I wanted to ask her straight out whether her dislike of Nancy was connected to the colour of my sister’s skin. I knew that it probably was, but I just couldn’t get myself together to say it. In the end, I didn’t have to.
‘You know, Fernanda,’ Nancy said gently, ‘just because when you look at me you see everything that you hate about yourself, that doesn’t mean I’m a bad person. As my brother said, I did what I did because I don’t want anything bad to happen to you.’
There was a long silence. Even Aggie shut up then. Aggie like me had tears in her eyes. Neither of us had ever seen Nan stand up for herself with anyone outside the family before. Again it was Nan who changed the atmosphere in that little room when she finally looked at me and said, ‘Frank, we must get on now. Mr Compton needs burying.’
Later, when Herbert Compton had finally been laid to rest, Nan said to me, ‘You know, of all of us it was Fernanda who was the least bothered about giving out white feathers. Not that I think she thought it was wrong at the time. Margaret I think did – not Fernanda, though. But the rest of us, though far from posh, came from much better-off families than she did. Just knowing she came from Canning Town told you that. I think she got in with us because she wanted to better herself. Which of course she did with Marie’s cousin Edward. Calculating is what Fernanda is. I never told anyone, but she always gave me a shudder.’
Mrs Darling had told me something not dissimilar to this when we’d first spoken about Fernanda. There was something about her that got people’s backs up.
Bella, one of the other old girls who lived with Hannah in Dot Harris’s house, had spent more time than she liked at Canning Town police station.
‘Some copper called Hartley,’ she said in her deep, smoke-dried voice. ‘Constable Hartley. He took me in. I said, “Get your sergeant here. I won’t talk to no one apart from him.” Mama! What a fuss! I said, “If you want me to talk about some man I may have entertained, then I need to talk to the organ-grinder, not the monkey!”’

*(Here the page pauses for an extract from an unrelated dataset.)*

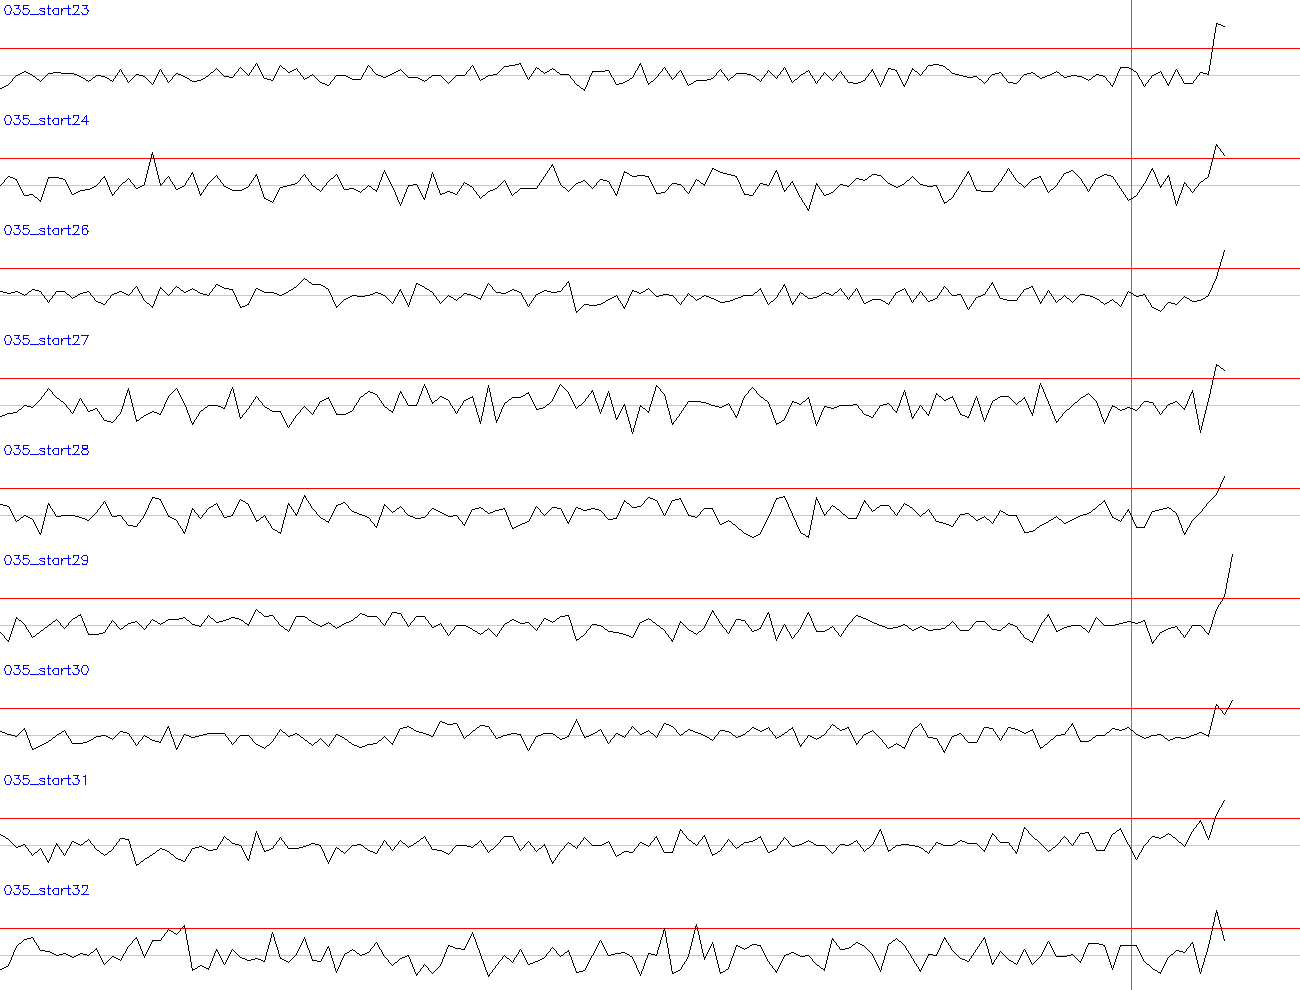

Not a day under fifty, Bella is Italian on her father’s side and is therefore as expressive and expansive as those people do tend to be. I only know this, however, because Hannah has told me. Italian people don’t tend to draw attention to themselves these days.
I’d gone over to Hannah’s just to see her and had found my girl having tea with Bella in front of her range. The two women were talking about Neville Robinson and the fact that he had been one of Bella’s regulars. Neville had apparently been identified by his clothes, something Bella knew quite a bit about.
‘Tartan socks he always wore, I told Sergeant Raymond,’ she said. ‘Tartan socks, horrible dark green suspenders, and he always had a packet of du Maurier fags in his jacket – his old lady wouldn’t let him smoke in the house, can you imagine? There was always some saucy postcard he’d want me to look at too. Don’t know where he got those.’
Bella had known me for years, and so my presence and my questions were not any sort of problem for her.
‘’Course, it weren’t just his clothes what helped to identify him,’ Bella said as she picked a tiny piece of tobacco off her wrinkled red lips. ‘I always had to call him Nevvie. Weren’t hard to know what his real name was. Then when I told Sergeant Raymond that Nevvie liked to play at being a copper, well that clinched it!’
Neville Robinson had been a policeman in Islington in the First Lot. That, apparently, had left a lasting impression upon him, or rather on his intimate life.
‘Bella,’ I said as I took the cup of tea that Hannah gave me, ‘I know that Sergeant Raymond probably asked you this already, but did you see anyone about when Neville left the night that he died?’
‘What, on the street? No. Only girls out for business,’ Bella said.
‘Girls that you recognised?’
She shrugged. ‘I dunno, Frank. Girls!’ She shrugged again. ‘I was tired. Nevvie was hard work.’ She looked briefly over at Hannah, who said, ‘Bella, just tell him. It’s Frank! He knows what’s what.’
‘Nevvie hadn’t had anything intimate with his wife since just after they got married,’ Bella said. ‘She didn’t like it, apparently. But he did, ’cept he only liked it if he pretended he was arresting me. Like being in a fucking play, it was!’
‘Yes, but . . .’
‘As I said, Frank, it took it out of me!’ Bella said. ‘I’m not as young as I was.’
‘Who is?’ Hannah put in gloomily.
‘Once we’d finished, I took Nevvie down to the front door and waved him off as he walked in the direction of the Barking Road,’ Bella said. ‘There were some girls about but I didn’t look at any of them because I was tired and wanted to get some kip. Anyway, the youngsters out on the street don’t talk to us old-timers.’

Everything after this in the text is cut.